Lygia Clark: a artista caminhou por uma 'franja" por ela costurada entre a ciência e a arte
Lygia Clark: a artista caminhou por uma 'franja" por ela costurada entre a ciência e a arte | Foto: Folhapress

Quando se fala na obra de Lygia Clark, a primeira pergunta que aparece é: Qual o sentido de ser dos “Objetos Relacionais”? Assim, começar uma reflexão sobre os seus últimos trabalhos, invertendo a ordem lógica que indica “começar pelo princípio”, significa assinalar o que eu aponto como a proposta mais significativa da artista. Dou a partida, então, para comemorar o centenário de seu nascimento com esta reflexão invertida.

Os “Objetos Relacionais” são criações para proposições psicoterapêuticas, mas que detêm um sentido estético que não aparece explicitamente. A atualização desse sentido para o nosso tempo perpassa pelo esgarçamento que o tecido das artes sofreu no século XX. Neste caso, a artista caminhou por uma “franja”, por ela costurada, entre ciência e arte. Propôs, então, à psicoterapia um campo sensível de experiência estética.

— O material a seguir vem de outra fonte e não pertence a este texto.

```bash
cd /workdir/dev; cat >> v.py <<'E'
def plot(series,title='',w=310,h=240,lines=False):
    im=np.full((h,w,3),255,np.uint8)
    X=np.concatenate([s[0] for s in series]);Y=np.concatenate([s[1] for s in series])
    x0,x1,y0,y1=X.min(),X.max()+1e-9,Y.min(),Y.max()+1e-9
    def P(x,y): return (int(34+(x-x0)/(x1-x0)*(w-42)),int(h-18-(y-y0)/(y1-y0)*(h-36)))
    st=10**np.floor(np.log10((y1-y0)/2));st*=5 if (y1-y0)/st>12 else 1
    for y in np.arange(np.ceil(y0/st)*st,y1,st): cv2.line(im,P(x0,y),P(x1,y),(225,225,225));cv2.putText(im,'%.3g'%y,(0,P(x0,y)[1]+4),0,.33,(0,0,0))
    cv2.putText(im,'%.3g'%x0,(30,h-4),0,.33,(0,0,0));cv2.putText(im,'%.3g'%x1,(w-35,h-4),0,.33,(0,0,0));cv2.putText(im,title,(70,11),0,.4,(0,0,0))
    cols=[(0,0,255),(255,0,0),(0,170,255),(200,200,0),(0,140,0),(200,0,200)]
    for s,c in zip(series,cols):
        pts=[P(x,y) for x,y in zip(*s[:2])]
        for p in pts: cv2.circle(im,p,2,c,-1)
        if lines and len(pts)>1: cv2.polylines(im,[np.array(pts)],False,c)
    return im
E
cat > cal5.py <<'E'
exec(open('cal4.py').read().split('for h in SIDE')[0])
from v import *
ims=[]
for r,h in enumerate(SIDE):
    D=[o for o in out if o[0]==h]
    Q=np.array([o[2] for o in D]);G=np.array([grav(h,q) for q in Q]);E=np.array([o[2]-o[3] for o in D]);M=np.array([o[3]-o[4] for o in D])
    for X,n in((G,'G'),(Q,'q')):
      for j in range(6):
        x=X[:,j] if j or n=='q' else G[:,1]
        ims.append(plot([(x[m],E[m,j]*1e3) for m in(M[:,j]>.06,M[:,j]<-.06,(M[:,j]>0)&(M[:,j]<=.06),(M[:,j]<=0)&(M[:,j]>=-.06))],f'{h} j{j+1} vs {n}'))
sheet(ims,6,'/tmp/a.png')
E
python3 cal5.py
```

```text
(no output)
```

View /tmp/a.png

O tratamento terapêutico pelo uso desses objetos no corpo do “paciente” dissolveu também com os limites entre espectador e obra. Assim, o uso de objetos semelhantes faz de cada sujeito um artista no tempo. Então, uma nova pergunta aparece: Como cada objeto desses pode ser considerado uma obra de arte? Essa consideração faz sentido e só aparece no espaço-tempo da experiência, pois, em si, ela não existe. Trata-se de uma relação direta entre os objetos, o corpo do “paciente”, a artista em um determinado instante singular.

Lygia Clark legou seus objetos para Lula Wanderley. Ao mesmo tempo em que este os usou em seus pacientes esquizofrênicos, passou a atuar, desde os anos setenta, na área das artes visuais. A relação de seus trabalhos com o de Lygia Clark não é diretamente explícita. Há uma existência mútua entre eles, algo latente que resulta em um processo de criação artística. Wanderley diz que “toda arte é incompleta, necessitando ser apropriada pelo espectador para completá-la: a arte é escuta.” Assim, o que se escuta desses objetos é um som infinito e que se propaga por cada espectador -receptor, que submete seu corpo a um encantamento sugestivo, em sessões privadas ou coletivas. Além disso, cada um pode criar seus próprios objetos relacionais, sem, no entanto, que esses sejam reconhecidos como obra de arte.

Portanto, se todos somos artistas, cada um, então, que crie seus próprios objetos e compreenda a sua própria vida. Há uma corporeidade afetiva que se manifesta no uso e na criação desses objetos. Wanderley afirma: “A arte tanto fala quanto escuta - é tanto vento quanto concha.” E nos surpreende a cada trecho de sua entrevista: “Lygia Clark levou a escuta da arte a uma radicalidade tal que dissolveu sua identidade de artista e fez ressurgir a radical singularidade do espectador", pontua Wanderley em texto publicado no site do Conselho Regional de Psicologia.

Obs: Lula Wanderley nasceu em Recife e atua nas artes contemporâneas desde os anos de 1970. Colabora com jornais e revistas como artista gráfico e participa de movimentos da poesia visual. Simultaneamente estuda medicina e forma-se pela Universidade Federal de Pernambuco. Em 1977 migra para o Rio de Janeiro onde reside, lá trabalhou com Nise da Silveira e Mario Pedrosa no Museu de Imagens do Inconsciente. Colaborou, também, com Lygia Clark em suas pesquisas sobre arte, corpo e psiquismo. Atualmente, seu interesse tem se voltado para o cinema e o poema em vídeo.

Cláudio Garcia é professor de Artes Visuais na Universidade Estadual de Londrina (UEL) e pesquisador da obra de Lygia Clark.